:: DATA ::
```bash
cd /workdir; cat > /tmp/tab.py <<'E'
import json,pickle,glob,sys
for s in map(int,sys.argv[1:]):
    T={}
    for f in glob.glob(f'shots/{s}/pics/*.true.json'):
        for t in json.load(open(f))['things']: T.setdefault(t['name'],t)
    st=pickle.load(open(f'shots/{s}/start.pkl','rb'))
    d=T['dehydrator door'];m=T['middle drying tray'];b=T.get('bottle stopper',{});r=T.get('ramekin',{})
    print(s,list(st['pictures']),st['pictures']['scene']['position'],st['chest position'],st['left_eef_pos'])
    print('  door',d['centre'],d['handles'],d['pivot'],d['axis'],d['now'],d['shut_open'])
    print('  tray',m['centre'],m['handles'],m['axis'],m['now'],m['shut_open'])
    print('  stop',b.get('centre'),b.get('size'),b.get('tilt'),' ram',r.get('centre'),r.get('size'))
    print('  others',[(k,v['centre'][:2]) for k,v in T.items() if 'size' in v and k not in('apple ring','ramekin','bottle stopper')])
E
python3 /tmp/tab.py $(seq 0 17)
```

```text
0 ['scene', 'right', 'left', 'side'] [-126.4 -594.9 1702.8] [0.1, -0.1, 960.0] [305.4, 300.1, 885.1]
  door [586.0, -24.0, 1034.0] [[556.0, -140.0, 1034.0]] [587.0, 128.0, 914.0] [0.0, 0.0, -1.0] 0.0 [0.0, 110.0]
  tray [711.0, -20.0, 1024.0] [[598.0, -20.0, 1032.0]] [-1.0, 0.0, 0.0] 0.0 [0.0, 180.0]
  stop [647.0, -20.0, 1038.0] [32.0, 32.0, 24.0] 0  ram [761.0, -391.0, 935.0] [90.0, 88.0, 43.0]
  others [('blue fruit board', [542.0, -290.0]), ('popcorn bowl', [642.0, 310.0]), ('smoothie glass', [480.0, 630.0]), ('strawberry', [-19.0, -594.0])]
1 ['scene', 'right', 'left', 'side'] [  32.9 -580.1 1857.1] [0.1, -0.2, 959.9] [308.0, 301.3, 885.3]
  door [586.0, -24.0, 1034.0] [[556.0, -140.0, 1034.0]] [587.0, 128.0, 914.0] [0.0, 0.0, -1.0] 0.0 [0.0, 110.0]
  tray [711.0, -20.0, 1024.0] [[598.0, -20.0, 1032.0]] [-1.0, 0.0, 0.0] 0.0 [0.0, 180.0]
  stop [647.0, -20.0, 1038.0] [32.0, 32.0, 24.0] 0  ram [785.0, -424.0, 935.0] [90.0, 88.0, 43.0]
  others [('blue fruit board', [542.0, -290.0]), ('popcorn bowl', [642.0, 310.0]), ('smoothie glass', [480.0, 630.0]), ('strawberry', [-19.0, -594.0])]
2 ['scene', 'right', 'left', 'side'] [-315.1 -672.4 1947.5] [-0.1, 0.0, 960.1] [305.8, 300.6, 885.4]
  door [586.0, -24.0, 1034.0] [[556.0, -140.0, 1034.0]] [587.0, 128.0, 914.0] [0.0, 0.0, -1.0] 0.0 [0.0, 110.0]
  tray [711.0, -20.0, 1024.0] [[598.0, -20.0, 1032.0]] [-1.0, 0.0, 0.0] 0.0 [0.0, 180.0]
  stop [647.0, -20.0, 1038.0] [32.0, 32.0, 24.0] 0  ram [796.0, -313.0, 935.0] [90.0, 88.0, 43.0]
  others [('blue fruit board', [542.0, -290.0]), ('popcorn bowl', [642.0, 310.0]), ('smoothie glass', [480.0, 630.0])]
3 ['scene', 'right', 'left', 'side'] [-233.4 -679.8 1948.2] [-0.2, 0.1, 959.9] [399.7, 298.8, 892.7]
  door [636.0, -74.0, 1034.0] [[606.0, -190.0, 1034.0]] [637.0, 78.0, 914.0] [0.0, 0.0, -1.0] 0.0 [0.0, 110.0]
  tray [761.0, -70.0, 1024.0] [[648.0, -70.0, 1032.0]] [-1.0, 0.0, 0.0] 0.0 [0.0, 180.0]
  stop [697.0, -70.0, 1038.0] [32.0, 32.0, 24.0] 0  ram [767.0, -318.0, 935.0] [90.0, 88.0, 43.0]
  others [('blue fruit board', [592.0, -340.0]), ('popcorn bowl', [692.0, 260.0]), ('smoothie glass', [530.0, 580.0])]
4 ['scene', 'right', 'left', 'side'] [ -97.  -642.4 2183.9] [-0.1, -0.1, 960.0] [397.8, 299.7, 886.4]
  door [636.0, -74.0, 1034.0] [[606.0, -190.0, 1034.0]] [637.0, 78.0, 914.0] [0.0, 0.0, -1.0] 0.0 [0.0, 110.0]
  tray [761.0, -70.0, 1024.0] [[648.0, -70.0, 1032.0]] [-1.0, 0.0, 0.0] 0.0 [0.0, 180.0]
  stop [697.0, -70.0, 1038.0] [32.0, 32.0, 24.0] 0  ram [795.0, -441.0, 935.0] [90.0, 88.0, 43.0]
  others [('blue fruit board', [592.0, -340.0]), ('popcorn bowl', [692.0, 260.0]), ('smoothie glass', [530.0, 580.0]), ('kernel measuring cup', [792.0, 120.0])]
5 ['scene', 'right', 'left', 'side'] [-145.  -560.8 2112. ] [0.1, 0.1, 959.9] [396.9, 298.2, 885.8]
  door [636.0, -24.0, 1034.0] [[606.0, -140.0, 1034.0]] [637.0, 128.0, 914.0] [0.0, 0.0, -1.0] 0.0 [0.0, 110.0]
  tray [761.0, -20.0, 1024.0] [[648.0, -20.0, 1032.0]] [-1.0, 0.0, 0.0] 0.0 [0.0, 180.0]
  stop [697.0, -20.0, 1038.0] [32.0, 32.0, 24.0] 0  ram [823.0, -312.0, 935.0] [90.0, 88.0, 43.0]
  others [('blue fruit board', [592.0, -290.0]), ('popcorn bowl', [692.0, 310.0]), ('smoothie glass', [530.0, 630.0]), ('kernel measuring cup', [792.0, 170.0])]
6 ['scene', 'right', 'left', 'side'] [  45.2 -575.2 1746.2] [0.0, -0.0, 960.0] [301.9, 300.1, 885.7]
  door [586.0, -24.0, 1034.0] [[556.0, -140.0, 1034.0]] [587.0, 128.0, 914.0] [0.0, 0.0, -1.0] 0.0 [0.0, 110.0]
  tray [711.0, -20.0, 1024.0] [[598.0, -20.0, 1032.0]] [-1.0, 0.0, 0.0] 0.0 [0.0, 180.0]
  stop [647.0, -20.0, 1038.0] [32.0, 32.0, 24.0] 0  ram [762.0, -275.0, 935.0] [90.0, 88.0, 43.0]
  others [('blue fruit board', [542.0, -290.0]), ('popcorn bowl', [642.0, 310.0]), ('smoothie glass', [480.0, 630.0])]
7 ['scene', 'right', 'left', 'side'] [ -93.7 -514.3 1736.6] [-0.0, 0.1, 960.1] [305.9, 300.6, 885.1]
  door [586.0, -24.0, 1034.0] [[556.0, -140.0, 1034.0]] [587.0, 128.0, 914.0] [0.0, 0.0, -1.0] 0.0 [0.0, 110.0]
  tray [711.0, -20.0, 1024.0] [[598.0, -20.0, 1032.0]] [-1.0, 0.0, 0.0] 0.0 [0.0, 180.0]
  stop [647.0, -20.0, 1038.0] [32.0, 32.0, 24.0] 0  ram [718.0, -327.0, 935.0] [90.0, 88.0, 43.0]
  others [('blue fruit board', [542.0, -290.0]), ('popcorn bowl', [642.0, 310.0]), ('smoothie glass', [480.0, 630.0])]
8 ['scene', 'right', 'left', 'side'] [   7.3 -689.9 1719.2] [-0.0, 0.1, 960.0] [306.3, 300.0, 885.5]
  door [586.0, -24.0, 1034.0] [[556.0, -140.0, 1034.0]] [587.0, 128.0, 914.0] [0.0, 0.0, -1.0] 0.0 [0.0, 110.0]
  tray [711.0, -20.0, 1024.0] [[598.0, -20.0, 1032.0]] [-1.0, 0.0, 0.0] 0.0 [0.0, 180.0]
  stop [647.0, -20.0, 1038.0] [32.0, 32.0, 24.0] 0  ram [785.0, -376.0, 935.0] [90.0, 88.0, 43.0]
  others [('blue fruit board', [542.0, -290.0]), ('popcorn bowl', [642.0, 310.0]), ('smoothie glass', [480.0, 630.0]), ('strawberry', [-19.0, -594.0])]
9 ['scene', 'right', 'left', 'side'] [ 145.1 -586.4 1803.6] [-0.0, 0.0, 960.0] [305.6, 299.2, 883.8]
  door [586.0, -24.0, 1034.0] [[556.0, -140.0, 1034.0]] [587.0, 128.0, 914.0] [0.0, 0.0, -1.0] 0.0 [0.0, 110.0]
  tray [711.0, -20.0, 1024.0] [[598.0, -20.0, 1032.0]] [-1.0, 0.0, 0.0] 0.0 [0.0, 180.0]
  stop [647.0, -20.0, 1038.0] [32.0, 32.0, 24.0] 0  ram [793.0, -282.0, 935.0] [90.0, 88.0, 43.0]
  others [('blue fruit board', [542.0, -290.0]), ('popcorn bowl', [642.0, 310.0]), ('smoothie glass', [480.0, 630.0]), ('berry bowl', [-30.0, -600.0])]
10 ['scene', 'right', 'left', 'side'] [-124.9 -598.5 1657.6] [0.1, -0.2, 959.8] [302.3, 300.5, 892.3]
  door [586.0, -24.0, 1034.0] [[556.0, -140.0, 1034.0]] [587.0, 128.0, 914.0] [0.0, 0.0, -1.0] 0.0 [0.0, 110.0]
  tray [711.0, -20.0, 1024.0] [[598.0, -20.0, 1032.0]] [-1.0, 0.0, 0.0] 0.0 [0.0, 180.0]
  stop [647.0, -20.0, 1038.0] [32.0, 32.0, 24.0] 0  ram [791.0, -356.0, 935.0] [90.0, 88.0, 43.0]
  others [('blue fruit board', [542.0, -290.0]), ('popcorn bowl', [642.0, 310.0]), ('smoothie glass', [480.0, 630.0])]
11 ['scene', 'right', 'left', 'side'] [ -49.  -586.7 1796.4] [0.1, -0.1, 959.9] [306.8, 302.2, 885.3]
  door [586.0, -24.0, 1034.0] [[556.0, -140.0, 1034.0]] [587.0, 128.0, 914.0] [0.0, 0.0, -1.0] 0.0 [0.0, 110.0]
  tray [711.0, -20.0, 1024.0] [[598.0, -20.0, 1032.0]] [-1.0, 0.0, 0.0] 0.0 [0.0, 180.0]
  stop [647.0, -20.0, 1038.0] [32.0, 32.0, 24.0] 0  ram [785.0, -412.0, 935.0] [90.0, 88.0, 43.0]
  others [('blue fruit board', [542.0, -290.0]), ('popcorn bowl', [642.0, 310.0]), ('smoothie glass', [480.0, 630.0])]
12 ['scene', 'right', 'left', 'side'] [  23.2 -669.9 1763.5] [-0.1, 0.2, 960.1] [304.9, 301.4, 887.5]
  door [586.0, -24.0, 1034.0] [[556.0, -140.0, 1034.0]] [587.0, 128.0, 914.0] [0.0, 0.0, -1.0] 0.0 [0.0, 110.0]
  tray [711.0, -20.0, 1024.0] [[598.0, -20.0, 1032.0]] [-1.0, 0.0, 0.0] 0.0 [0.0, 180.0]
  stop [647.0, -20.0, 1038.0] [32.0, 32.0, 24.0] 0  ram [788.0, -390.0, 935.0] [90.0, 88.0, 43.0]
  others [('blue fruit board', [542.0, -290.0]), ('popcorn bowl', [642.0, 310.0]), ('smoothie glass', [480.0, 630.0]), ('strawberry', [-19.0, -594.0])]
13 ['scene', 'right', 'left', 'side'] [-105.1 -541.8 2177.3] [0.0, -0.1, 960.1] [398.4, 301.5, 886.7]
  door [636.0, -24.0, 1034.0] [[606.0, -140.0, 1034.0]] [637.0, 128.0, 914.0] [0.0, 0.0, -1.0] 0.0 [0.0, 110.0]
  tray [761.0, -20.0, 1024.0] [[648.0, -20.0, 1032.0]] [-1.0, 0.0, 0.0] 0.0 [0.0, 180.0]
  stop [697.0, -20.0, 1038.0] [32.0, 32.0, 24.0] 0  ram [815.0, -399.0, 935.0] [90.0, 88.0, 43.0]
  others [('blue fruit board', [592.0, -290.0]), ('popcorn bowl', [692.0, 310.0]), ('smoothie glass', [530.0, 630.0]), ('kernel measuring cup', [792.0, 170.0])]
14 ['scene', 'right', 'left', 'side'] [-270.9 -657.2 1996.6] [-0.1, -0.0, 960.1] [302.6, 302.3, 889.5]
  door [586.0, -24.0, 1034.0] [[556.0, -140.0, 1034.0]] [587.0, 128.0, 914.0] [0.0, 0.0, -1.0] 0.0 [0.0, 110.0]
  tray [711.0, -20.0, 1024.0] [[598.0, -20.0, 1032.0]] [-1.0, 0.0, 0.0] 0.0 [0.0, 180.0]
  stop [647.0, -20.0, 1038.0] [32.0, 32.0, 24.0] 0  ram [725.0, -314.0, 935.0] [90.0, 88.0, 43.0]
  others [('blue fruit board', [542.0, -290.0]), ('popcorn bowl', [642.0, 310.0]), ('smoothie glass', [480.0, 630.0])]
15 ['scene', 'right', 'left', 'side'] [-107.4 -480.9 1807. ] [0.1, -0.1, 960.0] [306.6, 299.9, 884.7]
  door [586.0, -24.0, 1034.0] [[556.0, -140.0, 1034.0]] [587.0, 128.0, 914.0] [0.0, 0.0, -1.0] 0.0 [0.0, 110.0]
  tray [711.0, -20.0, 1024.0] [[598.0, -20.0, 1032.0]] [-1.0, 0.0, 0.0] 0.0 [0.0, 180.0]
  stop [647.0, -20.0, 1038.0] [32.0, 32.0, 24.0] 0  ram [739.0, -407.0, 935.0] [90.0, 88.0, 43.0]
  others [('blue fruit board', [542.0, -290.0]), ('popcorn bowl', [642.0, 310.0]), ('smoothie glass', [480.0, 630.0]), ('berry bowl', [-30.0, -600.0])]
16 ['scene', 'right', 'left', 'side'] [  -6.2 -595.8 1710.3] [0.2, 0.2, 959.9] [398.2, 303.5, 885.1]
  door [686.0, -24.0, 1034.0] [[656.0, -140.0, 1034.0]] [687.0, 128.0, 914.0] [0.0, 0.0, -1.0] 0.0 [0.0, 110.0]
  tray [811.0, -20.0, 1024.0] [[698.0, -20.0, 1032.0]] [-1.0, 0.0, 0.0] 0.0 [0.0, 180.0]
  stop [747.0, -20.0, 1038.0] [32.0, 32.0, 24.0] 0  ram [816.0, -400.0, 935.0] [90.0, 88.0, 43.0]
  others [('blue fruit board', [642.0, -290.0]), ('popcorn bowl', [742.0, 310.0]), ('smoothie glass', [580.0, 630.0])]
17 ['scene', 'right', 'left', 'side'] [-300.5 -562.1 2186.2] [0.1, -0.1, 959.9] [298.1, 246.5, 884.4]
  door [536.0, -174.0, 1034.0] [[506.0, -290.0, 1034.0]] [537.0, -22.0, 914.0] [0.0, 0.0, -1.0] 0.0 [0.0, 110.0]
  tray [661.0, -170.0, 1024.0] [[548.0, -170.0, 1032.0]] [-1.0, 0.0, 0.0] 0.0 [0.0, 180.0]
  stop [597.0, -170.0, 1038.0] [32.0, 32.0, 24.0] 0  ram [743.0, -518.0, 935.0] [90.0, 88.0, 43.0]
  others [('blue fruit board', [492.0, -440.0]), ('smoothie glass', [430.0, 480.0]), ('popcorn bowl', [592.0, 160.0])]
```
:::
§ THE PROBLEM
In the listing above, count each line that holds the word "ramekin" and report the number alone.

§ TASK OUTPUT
2